Ethical hacking service seeks to protect connected cars

| Transport

UK telecom group BT to provide security service for testing the vulnerability of connected cars to malicious software attacks.

BT starts ethical hacking on vehicle IT systemsThe new “ethical hacking” security service is being offered by British Telecom (BT) to the automotive industry and suppliers of goods associated with vehicle connectivity to enable them to test their products and reduce their vulnerability to malicious attacks by cyber criminals.

Vehicle connectivity is growing at a very high rate with infotainment products, mobile services, Intelligent Transport Systems (ITS) and in-built vehicle navigation and safety technology, all of which introduce a level of vulnerability that needs to be addressed with best practice security techniques.

The various information and communication technology (ICT) elements in a vehicle include connectivity technology such as WiFi, 3G or 4G mobile data links, Bluetooth and wired connectivity for safety and performance systems within the vehicle. The ways in which the vehicles use these methods of connection are referred to as the “attack surfaces” or the ways in which an attacker can gain access to the vehicle’s network. These include such things as the On-Board Diagnostics (OBD) port, a USB port or the WiFi router.

Attackers don’t necessarily need direct access in order to compromise a vehicle, it could be done by exploiting a vulnerability in a system that will be subsequently connected to the vehicle. An attack could be made by targeting technicians’ computers or an Android smartphone with viruses or malicious software which then deploy when these devices are connected to the car.

The attack itself could range from relatively benign objectives such as collecting information about the driver’s habits or behaviour through more serious crimes such as enabling remote unlocking and starting to more sinister purposes such as interfering with vehicle control systems.

With its wide experience of identifying and closing vulnerabilities in industrial control systems and the Internet of Things (IoT), BT is well placed to offer the automotive industry a service to ensure the safe use of connected vehicles. The company has stated its aim of identifying and fixing vulnerabilities before the vehicle is put onto the road in order to ensure its safe operation throughout its lifetime. The company performs this through embarking on end-to-end security testing and verification of all systems that interact with the connected vehicle.

According to Hubertus von Roenne, Vice President Global Industry Practices at BT Global Services, the automotive industry is now confronted with an entirely new world of security challenges associated with vehicle connectivity.

He illustrated this challenge with an example of cars which have been infected with malware while connected to power charging stations because nobody had expected that this would be possible.

“We use the expertise and knowledge of our ethical hacking consultants to identify these vulnerabilities before others do.

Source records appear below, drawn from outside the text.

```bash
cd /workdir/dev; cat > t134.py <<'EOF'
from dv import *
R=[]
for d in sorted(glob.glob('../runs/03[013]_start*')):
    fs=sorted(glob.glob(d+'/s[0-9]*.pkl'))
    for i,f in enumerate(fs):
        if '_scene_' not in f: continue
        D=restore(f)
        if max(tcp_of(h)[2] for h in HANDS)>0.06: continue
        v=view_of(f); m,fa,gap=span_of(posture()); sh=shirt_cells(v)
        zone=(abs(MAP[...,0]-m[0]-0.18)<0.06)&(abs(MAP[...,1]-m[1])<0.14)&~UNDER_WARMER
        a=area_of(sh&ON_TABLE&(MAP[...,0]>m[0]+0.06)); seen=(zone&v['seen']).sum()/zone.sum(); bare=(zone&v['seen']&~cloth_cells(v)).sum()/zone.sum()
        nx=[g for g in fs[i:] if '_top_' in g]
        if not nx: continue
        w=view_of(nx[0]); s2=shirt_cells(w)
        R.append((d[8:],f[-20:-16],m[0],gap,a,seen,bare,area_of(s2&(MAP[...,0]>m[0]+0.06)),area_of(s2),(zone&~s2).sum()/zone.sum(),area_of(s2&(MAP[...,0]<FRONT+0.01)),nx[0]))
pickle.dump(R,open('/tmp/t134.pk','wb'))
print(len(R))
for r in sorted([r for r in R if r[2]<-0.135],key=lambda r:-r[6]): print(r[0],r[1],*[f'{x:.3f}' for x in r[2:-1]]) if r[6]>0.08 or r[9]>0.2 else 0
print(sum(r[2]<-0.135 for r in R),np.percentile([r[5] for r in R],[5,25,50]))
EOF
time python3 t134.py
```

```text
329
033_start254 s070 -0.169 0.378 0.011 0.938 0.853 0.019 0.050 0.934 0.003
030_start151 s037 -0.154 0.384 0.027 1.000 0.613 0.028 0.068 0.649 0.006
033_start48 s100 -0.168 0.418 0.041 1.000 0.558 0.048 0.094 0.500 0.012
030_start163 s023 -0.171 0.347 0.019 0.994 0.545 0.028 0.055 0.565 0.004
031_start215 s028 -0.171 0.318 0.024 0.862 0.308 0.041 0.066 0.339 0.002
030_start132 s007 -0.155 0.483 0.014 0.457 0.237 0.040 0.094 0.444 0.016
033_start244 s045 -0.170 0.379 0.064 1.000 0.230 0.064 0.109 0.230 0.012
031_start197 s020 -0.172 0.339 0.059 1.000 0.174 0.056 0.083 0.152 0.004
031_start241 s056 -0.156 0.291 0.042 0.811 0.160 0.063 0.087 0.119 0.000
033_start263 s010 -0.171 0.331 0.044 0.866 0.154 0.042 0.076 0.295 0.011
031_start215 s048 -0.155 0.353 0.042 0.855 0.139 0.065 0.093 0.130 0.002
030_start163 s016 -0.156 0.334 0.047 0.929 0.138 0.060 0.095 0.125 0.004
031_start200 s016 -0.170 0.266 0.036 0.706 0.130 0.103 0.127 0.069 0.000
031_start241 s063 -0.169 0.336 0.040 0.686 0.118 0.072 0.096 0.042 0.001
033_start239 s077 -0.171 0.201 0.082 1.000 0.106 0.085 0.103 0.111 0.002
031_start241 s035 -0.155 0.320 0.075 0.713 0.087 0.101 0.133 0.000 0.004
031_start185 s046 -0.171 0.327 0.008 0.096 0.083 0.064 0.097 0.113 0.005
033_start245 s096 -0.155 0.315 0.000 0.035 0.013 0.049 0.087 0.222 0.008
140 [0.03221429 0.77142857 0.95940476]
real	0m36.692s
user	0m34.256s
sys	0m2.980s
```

BT has decades of experience in securing connected devices and embedded systems across various industries and we are very proud to now offer that experience to the automotive industry,” he told us.

European testing and certification body, TÜV SÜD also commented on the vulnerability of connected cars. The organisation’s head of assisted and automated driving, Udo Steininger told us, “In a few years’ time, the majority of vehicles that are produced will be connected to the Internet or other networks, either for navigation, maintenance, cooperative driving or entertainment purposes, and the driver will expect the same usability he is used to from his smartphone. This bears complex challenges for the automotive industry, as cars are equipped with a number of embedded systems that have not been designed to be connected to the outside world. The industry needs to join forces, including with suppliers, IT security specialists and certification bodies, to agree on a common approach to interfaces and security standards for the Connected Car.”

Threat researchers at IT security company Webroot believe that the announcement by BT is an extremely timely one since someone had recently been detained by the FBI in the USA over a tweet concerning an aircraft hack, illustrating the vulnerability of transport systems. The involvement of the FBI indicates the seriousness with which connected transport cyber threats are being taken.

Commenting on the announcement from BT, Webroot’s Roy Tobin told us, “This move from BT highlights a number of security issues and its one reason why some people have reservations about having these systems in their vehicles. Some of the more sophisticated cars can be set to start remotely, pre-heat the cabin and activate the lights all from a smartphone. It doesn’t take much imagination to realise that this could be hijacked by criminals.”

“Any information found by BT needs to be brought to the car manufacturers’ attention and actively used to make car systems more secure. If its brushed under the carpet then this could have serious implications,” he said.

“I just hope that it won’t take a tragic incident for this issue to be taken seriously,” Roy Tobin concluded.